Data processing, and annotation for metabolomics analysis by low-resolution GC-MS
Project description
MetaMS
MetaMS is a workflow for metabolomics data processing and annotation
Current Version
2.0.0
Data input formats
- ANDI NetCDF for GC-MS (.cdf)
- CoreMS self-containing Hierarchical Data Format (.hdf5)
- ChemStation Agilent (Ongoing)
Data output formats
- Pandas data frame (can be saved using pickle, h5, etc)
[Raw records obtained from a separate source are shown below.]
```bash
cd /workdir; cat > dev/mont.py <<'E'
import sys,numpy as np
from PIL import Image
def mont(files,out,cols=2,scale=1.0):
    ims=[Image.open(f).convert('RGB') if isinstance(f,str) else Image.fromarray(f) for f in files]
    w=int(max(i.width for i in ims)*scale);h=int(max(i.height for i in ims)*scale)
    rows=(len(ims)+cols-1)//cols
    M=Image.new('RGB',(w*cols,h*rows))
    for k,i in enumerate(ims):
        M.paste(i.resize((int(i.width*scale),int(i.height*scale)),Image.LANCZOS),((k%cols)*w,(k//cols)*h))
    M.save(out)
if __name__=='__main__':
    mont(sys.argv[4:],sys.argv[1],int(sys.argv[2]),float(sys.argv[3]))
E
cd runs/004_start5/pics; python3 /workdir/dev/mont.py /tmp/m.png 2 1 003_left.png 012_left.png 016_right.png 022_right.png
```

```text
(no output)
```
- Text Files (.csv, tab separated .txt, etc)
- Microsoft Excel (xlsx)
- JSON for workflow metadata
- Self-containing Hierarchical Data Format (.hdf5) including raw data and ime-series data-point for processed data-sets with all associated metadata stored as json attributes
Data structure types
- GC-MS
Available features
Signal Processing
- Baseline detection, subtraction, smoothing
- Manual and automatic noise threshold calculation
- First and second derivatives peak picking methods
- Peak Area Calculation
- EIC Chromatogram deconvolution(TODO)
Calibration
- Retention Index Linear XXX method
Compound Identification
- Automatic local (SQLite) or external (MongoDB or PostgreSQL) database check, generation, and search
- Automatic molecular match algorithm with all spectral similarity methods
MetaMS Installation
- PyPi:
pip3 install metams
- From source:
pip3 install --editable .
To be able to open chemstation files a installation of pythonnet is needed:
-
Windows:
pip3 install pythonnet
-
Mac and Linux:
brew install mono pip3 install pythonnet
Usage
metaMS dump_json_template MetamsFile.json
metaMS dump_corems_json_template CoremsFile.json
Modify the MetamsFile.json and CoremsFile.json accordingly to your dataset and workflow parameters make sure to include CoremsFile.json path inside the MetamsFile.json: "corems_json_path": "path_to_CoremsFile.json"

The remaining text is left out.